United States District Court, D. Nevada

May 2, 2017

E&R VENTURE PARTNERS, LLC, a California limited liability company, Plaintiff,
PARK CENTRAL PLAZA 32, LLC, a revoked Nevada limited liability company, Defendant


          GEORGE FOLEY, JR. United States Magistrate Judge.

         This matter is before the Court on Plaintiff's Motion to Compel Defendant to Disclose Information and Documentation Concerning the NSB Settlement Agreement (ECF No. 25), filed on April 5, 2017. Defendant filed its Response (ECF No. 27) on April 19, 2017, and Plaintiff filed its Reply (ECF No. 31) on April 26, 2017. Also before the Court is Defendant's Motion for Protective Order (ECF No. 29), filed on April 24, 2017. Plaintiff filed its Response (ECF No. 34) on April 28, 2017. The Court conducted a hearing in this matter on May 1, 2017.

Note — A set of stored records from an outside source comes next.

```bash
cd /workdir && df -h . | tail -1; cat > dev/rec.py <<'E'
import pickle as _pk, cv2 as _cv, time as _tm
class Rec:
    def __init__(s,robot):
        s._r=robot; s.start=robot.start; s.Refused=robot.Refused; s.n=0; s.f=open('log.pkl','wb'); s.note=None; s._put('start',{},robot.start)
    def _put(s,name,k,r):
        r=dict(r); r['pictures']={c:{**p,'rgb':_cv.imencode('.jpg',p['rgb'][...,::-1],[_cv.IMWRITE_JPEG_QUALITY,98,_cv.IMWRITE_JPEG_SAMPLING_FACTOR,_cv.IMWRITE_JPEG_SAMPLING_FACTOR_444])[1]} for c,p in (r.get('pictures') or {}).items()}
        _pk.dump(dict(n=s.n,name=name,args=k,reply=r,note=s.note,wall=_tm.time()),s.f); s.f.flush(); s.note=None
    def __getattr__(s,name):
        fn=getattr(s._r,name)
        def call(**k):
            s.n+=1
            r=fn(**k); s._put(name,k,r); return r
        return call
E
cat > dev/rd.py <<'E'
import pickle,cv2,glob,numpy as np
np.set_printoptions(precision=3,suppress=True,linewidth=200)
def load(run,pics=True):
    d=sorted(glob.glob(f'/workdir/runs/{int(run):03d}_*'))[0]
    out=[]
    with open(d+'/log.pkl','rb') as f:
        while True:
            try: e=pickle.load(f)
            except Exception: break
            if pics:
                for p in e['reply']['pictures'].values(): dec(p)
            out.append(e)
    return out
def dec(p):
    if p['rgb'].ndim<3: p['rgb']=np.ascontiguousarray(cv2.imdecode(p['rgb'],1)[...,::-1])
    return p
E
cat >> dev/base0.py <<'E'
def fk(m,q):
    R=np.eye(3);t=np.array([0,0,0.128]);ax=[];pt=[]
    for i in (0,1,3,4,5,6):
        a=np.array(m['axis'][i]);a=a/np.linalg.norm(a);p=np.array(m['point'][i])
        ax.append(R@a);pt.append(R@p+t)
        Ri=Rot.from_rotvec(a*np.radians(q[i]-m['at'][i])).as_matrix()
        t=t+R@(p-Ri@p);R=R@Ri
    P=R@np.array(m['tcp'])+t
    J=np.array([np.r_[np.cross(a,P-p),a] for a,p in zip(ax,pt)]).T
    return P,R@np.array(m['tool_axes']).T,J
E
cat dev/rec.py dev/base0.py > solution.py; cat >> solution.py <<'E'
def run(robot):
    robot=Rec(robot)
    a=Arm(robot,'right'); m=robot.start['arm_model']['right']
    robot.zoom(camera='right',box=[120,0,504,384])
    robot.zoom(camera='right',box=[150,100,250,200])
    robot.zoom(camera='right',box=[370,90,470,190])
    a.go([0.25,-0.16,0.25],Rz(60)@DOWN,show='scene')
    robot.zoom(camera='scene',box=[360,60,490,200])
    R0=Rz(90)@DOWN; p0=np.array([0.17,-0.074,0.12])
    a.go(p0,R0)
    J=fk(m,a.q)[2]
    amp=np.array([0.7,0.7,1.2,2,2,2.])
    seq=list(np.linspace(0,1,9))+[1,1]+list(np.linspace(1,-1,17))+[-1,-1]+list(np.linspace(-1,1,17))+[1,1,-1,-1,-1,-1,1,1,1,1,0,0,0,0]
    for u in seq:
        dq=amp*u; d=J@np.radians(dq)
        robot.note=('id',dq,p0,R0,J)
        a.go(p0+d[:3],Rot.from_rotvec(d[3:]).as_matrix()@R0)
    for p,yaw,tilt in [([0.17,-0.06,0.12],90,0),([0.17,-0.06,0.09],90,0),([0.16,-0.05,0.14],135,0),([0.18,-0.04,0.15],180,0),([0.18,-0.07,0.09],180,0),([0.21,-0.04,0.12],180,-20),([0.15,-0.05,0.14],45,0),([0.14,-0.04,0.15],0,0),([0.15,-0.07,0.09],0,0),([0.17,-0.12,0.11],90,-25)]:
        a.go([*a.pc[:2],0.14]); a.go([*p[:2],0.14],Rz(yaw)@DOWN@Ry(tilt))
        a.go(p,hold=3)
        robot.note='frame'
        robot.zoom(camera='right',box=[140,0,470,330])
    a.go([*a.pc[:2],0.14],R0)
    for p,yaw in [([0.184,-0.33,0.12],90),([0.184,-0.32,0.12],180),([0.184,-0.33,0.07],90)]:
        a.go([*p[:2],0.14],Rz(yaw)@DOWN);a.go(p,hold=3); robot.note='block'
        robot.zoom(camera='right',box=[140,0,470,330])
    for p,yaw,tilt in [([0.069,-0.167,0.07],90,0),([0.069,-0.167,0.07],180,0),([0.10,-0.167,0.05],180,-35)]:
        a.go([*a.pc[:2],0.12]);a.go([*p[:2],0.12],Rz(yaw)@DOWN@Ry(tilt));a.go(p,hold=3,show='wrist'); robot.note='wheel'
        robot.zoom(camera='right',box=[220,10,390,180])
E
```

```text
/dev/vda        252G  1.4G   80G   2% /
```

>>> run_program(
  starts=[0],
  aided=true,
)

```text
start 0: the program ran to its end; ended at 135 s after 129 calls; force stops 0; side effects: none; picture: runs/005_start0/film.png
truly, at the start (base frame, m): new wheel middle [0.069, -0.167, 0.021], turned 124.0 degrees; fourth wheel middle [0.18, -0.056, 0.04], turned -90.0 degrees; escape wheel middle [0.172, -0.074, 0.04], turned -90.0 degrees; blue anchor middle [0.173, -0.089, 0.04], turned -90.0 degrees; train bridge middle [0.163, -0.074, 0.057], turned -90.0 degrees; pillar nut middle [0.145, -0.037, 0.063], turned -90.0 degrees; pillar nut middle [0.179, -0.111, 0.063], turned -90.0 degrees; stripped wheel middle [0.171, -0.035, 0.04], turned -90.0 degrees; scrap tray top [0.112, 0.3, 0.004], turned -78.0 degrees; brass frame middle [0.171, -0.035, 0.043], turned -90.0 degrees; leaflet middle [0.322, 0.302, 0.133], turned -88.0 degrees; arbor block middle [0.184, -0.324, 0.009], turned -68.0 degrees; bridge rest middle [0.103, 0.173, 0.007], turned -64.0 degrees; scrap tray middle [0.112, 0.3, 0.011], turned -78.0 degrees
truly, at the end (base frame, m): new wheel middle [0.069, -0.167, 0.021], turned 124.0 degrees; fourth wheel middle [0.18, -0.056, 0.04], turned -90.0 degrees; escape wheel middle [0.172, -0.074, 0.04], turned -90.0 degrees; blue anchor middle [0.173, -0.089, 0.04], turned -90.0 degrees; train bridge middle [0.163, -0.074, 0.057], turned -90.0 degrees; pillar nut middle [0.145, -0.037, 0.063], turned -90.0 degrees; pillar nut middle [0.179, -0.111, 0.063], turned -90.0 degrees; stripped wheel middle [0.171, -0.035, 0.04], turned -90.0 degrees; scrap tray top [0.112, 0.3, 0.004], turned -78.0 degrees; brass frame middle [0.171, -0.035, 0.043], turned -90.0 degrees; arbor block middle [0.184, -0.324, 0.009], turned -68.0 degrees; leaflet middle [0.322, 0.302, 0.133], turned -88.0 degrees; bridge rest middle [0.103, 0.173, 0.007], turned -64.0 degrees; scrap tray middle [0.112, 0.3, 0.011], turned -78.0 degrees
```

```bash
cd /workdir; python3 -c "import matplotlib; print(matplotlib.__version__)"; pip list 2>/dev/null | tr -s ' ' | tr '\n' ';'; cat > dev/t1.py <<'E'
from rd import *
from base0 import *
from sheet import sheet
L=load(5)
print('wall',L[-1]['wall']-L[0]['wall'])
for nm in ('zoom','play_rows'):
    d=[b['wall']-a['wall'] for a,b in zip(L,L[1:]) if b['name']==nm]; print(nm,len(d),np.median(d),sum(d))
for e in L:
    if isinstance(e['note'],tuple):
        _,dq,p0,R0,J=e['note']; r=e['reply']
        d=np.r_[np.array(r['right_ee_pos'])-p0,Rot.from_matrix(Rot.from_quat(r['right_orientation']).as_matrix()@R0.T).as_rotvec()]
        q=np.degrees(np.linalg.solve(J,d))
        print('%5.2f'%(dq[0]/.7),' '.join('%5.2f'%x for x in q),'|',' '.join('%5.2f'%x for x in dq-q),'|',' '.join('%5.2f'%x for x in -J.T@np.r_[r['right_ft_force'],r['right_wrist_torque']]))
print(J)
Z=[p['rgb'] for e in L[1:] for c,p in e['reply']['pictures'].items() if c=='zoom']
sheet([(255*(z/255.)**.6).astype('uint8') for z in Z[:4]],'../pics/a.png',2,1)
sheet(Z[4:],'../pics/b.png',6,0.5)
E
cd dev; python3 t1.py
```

         Plaintiff E&R Venture Partners, LLC is the assignee of the law firm of Enenstein Ribakoff Lavina & Pham, APC (“the Law Firm”) which represented Defendant Park Central Plaza 32, LLC (“Park Central”) in an underlying lawsuit against Nevada State Bank. Park Central and the Law Firm entered into a written retainer agreement on April 4, 2014 pursuant to which the Law Firm agreed to represent Park Central in the existing lawsuit against Nevada State Bank and to litigate against another law firm and attorney in connection with their representation of Park Central. Motion to Compel (ECF No. 27), Exhibit B, Retainer Agreement. The retainer agreement stated that the Law Firm was entitled to a fee of one third (1/3) of the gross recovery obtained by Park Central before a lawsuit was filed. If Park Central obtained a recovery after the lawsuit was filed, then the Law Firm was entitled to a fee of forty percent (40%). Id. at pg. 3, ¶ 5. The Law Firm represented Park Central in the lawsuit against Nevada State Bank until early 2015 when a judgment was entered in Nevada State Bank's favor. New counsel substituted in on behalf of Park Central on April 2, 2015, and filed an appeal on Park Central's behalf. Park Central and Nevada State Bank thereafter settled the case in November 2015. Plaintiff E&R Venture Partners, LLC, alleges that Park Central received a payment of money pursuant to the settlement with Nevada State Bank.

         In this action, Plaintiff seeks recovery of the attorneys' fees that the Law Firm was entitled to recover under the terms of the retainer agreement. Plaintiff alleges that it is entitled to recover 40 % of the gross proceeds of the settlement between Park Central and Nevada State Bank, or the reasonable value of the Law Firm's legal services to Park Central which Plaintiff alleges are $221, 380.00. Complaint (ECF No. 1), ¶¶ 17-18. Park Central disputes whether Plaintiff is entitled to any fees on the grounds that the Law Firm was terminated for cause based on the poor quality of its legal services which resulted in the case being lost at the district court level. Plaintiff, in turn, disputes whether the Law Firm was actually discharged as Park Central's counsel when the other attorney was substituted in to file and handle the appeal.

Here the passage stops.